I'm not going to say that I hated school, I really didn't. I'm not going to say that I loved school, I really didn't. Highschool was ok, I guess. I'm definitely not one of those folks that wants to go back and do it again, but it wasn't too bad. College was, well, it was college. The first few years were pretty rough. I just wasn't into the whole school thing anymore. I had other things on my mind, but I got it done. It only took me 14 years but I got it done. Then came seminary.
I have to say that it wasn't what I expected. My first class in seminary, very first one, was under Dr. Parrish. I was expecting an old man in a brown tweed jacket with tan suede elbow patches, horn rimmed glasses, and a comb over...in walks this guy with a pony tail, T-shirt, and flip flops. I thought, "I like this guy. This is going to be alright." And it was. Most of my professors were absolutely great. I was pushed away from my lifelong image of God as this old white guy with a long white beard. I was pushed into thinking theologically about everything. But most importantly, I was pushed into looking at the world through a different lens. It took me 5 years to finish seminary, but it was life changing.
It's an 87 hour program. Most Master's programs are 32 hours or so, mine was 87. I have never been more glad to finish something than I was the day I walked across the stage and Dr. J handed me that degree. 87 hours of class time...5 years of making at least one trip a week to Memphis...but I wouldn't trade it for anything. Funny thing is, when I finally got that folder with my name on it followed by "M.Div," I thought I was done learning. I thought I was through being taught. Not so much.
Psalm 143 says, "Teach me to do your will, for you are my God; may your good Spirit lead me on level ground." I have found, though, that learning to do God's will, and then following through with what you've learned, is not always popular, but I don't remember reading anywhere that it would be. I think that is what makes my job so cool. I get to stand in the gap, every week. I get to stand up for the underdog. I get to spend 40 hours a week, at least, trying to make a difference, and I love it. I'm constantly amazed at who God uses to teach us God's will, and sometimes it's not at all who you would expect.
Dr. Parrish taught me the stories behind the story. Dr. Hudson taught me to see the sacraments in the day to day.
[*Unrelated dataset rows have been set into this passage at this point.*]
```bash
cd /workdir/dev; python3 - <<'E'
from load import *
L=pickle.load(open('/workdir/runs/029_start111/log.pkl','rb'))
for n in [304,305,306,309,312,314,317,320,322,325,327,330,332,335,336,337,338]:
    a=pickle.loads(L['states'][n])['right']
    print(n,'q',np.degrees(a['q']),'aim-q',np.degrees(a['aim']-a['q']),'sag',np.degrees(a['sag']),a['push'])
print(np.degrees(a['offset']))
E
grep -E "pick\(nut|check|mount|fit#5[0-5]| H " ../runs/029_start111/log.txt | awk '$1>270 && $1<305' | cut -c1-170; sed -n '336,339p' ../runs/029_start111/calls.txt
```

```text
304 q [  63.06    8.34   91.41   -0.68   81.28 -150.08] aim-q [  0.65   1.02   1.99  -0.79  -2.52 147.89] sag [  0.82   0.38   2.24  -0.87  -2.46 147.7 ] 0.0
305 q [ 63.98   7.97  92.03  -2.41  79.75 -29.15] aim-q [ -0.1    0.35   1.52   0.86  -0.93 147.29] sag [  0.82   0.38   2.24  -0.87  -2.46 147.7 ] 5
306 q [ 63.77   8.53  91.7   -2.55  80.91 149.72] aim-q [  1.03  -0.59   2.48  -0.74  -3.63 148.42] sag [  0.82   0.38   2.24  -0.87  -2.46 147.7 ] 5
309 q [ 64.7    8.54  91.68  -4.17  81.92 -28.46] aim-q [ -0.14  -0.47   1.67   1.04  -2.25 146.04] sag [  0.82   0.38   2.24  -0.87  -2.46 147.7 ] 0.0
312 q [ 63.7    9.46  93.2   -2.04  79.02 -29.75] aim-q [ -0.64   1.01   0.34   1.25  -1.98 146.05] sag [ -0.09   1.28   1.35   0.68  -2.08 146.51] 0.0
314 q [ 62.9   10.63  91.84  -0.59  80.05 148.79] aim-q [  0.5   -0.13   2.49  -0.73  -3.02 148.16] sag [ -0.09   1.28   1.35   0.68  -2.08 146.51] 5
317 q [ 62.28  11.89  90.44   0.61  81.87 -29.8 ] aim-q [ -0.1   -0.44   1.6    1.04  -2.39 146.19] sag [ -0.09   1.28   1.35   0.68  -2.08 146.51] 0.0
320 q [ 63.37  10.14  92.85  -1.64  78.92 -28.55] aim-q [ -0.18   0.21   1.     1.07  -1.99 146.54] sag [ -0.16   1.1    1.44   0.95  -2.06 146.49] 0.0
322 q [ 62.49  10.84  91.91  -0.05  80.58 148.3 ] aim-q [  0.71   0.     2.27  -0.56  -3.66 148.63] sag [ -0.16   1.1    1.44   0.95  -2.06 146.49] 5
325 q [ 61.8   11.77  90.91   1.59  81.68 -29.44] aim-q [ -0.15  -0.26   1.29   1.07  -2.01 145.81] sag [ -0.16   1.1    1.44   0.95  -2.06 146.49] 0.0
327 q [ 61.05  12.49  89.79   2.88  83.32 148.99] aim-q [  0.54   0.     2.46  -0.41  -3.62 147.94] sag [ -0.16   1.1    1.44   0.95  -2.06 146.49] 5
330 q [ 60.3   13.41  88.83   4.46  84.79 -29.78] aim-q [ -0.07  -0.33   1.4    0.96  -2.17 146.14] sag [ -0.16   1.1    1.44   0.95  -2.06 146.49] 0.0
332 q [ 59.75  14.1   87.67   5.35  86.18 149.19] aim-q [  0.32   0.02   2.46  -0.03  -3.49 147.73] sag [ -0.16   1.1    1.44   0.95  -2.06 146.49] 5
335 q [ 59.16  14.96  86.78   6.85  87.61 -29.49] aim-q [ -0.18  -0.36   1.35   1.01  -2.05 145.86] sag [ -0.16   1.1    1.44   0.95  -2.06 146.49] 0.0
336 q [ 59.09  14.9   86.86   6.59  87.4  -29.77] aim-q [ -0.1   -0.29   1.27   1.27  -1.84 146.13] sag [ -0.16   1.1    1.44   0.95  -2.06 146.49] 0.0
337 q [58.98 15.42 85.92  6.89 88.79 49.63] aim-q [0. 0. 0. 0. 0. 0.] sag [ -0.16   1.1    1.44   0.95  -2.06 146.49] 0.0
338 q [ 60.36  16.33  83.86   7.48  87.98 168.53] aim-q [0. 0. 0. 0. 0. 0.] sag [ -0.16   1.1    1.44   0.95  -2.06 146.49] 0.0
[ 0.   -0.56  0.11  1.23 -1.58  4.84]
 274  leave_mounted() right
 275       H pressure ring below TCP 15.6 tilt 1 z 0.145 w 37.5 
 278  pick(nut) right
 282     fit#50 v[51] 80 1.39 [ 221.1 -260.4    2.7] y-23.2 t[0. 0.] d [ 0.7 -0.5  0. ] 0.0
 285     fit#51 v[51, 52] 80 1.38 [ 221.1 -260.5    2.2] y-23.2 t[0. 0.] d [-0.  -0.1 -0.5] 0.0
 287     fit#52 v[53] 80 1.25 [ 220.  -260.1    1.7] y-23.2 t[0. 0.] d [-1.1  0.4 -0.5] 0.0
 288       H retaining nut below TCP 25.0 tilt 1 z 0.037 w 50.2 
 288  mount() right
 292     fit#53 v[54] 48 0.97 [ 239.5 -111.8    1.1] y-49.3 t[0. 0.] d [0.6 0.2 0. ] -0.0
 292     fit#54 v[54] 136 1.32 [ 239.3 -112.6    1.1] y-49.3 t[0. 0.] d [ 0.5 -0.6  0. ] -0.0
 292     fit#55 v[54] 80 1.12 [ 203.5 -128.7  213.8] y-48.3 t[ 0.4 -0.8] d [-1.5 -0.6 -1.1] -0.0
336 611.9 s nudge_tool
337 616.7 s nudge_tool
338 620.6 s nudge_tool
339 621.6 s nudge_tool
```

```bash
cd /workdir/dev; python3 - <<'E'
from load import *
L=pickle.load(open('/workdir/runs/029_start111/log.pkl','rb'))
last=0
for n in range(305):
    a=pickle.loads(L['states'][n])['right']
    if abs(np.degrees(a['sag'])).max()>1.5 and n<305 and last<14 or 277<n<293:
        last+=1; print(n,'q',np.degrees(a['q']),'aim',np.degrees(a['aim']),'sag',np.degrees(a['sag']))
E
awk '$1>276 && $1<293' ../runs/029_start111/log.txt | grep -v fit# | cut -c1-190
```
Dr. Ramsey & Dr. Schaller taught me how to love my people when their worlds are crashing. Dr. Minor taught me to think against the grain, as uncomfortable as it might be sometimes, and I could list so many more that taught me so much...but, then I had a class with Dr. Gathje. You've heard me mention him before, just not by name.
I learned a lot through lectures and class discussions in most of my classes...I admit that I got nothing out of small group work (hated that)...but I was really taught how to do God's will through the hands on stuff. Working with the hungry makes you realize hunger cannot be part of God's kingdom. Spending time with the homeless makes you realize that there is no way God's kingdom has been completed yet, even though Jesus started it 2000 years ago. Talking with the oppressed makes you realize just how spoiled we really are. I would have probably done none of those things if I hadn't taken his classes.
But school is still in session. I'm still learning, and one of the things I'm learning is just how impatient I really am. I want everyone to be as passionate as I am about feeding the hungry, sheltering the homeless, and making room for the least of these. But I've realized that not everyone has taken an ethics class, or a "food, faith, and farming" class. Not everyone has been taken to the slums of Mexico, or to the "hood" in Memphis, and therefore, don't have the same experiences I have. So, now, the student must become the teacher...with love...with patience...with a sense of call...with a hope of bringing THE kingdom, right here.